Representative images of resectable, borderline-resectable, and non-resectable PDAC. (A) Representative image of a patient with resectable disease as defined by NCCN guidelines. There is no tumor contact with the superior mesenteric artery (SMA, white arrow) and <180° of tumor contact with the superior mesenteric vein (SMV, red arrow). (B) Patient with borderline resectable disease due to >180° of tumor contact with the SMV but no involvement of the SMA. (C) Patient with locally advanced disease due to >180° of tumor contact with the SMA.

Figure 3

Chemical structure of deoxycytidine and its halogenated chemical mimic Gemcitabine. Gemcitabine (2’, 2’-difluoro 2’deoxycytidine or dFdC) is a nucleoside analog identical in structure to deoxycytidine apart from two fluoride molecules at the 2’-position.

Figure 4

Gemcitabine mechanism of action. Gemcitabine enters cells via several nucleotide transporters, primarily Human Equilibrative Nucleoside Transporter 1 (hENT1). In the cytoplasm, Gemcitabine is modified extensively by a series of enzymatic reactions. Gemcitabine is phosphorylated by Deoxycytidine Kinase (dCK) to form dFdC monophosphate (dFdCMP), the rate-limiting step in Gemcitabine metabolism. Subsequently, dFdCMP can be deaminated by Deoxycytidylate Deaminase to form dFdUMP, a potent inhibitor of Thymidylate Synthase. Alternatively, dFdCMP can be phosphorylated by Nucleoside Monophosphate Kinase to become dFdC diphosphate (dFdCDP), inhibiting Ribonucleotide Reductase. dFdCDP can be further phosphorylated by Nucleoside Monophosphate Kinase A to form dFdCTP, which inhibits DNA polymerases. As an alternative to these activating modifications, Gemcitabine can be deaminated by Deoxycytidylate Deaminase to form dFdU, an inactive metabolite with no known anti-neoplastic effects.

Figure 5

Chemical structure of Paclitaxel and the albumin conjugated variant Nab-Paclitaxel.
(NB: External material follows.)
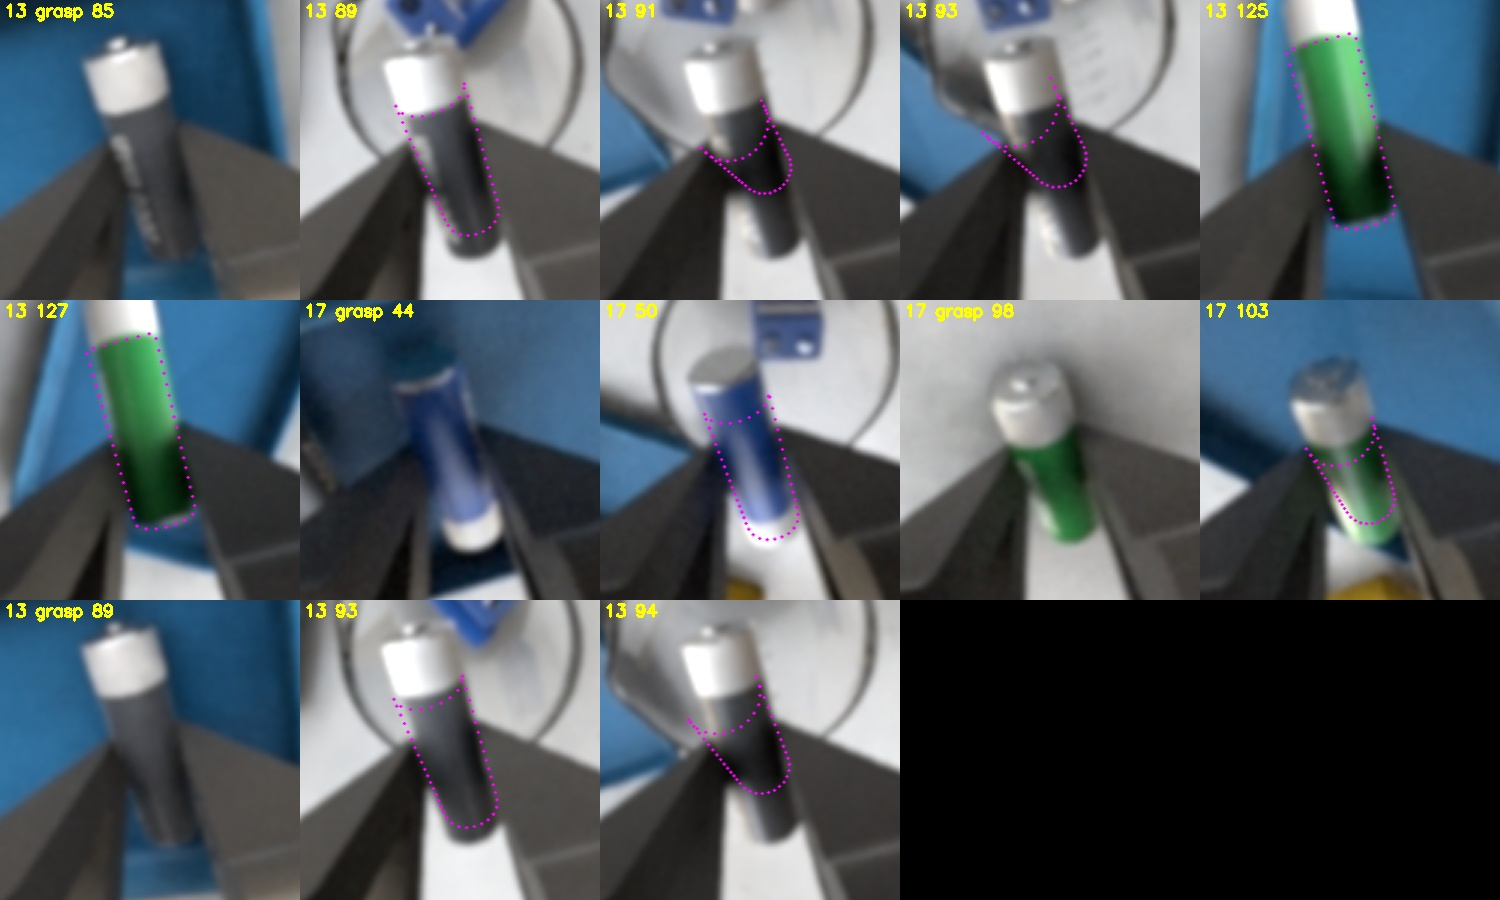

Nab-Paclitaxel, used in combination with Gemcitabine in PDAC, varies from Paclitaxel in that it is conjugated to albumin as a delivery vehicle.

Figure 6

Chemical structure of uracil and its chemical mimic 5-Fluorouracil. 5-Fluorouracil (5-FU) is a nucleoside analog identical in structure to uracil apart from a single fluoride molecule at the 5’-position.

Figure 7

5-Fluorouracil mechanism of action. 5-Fluorouracil (5-FU) enters target cells in a similar manner to uracil, mainly by facilitated transport. Like Gemcitabine, 5-Fluorouracil (5-FU) is modified extensively in the cytoplasm. This includes conversion to Fluorodeoxyuridine monophosphate (FdUMP) by Thymidine Phosphorylase, inhibiting Thymidylate Synthase and potentiated by the addition of Leucovorin. In a parallel mechanism, 5-FU can be further modified to Fluorodeoxyuridine triphosphate, which subsequently inhibits RNA Polymerase.

Figure 8

Chemical structure of Irinotecan and conversion to its active metabolite SN-38. In the intestinal mucosa, liver, and plasma, Irinotecan undergoes carboxylesterase-mediated cleavage of the carbamate bond between the camptothecin moiety and the dipiperidino side chain, converting water-soluble Irinotecan to lipid-soluble SN-38, its active metabolite.

Figure 9

Chemical structure of Oxaliplatin and structural similarity to Cisplatin. Oxaliplatin is structurally similar to Cisplatin, though it differs in the replacement of amine groups with diaminocyclohexane and the chlorine ligands with oxalate, thereby increasing antitumor activity and water solubility.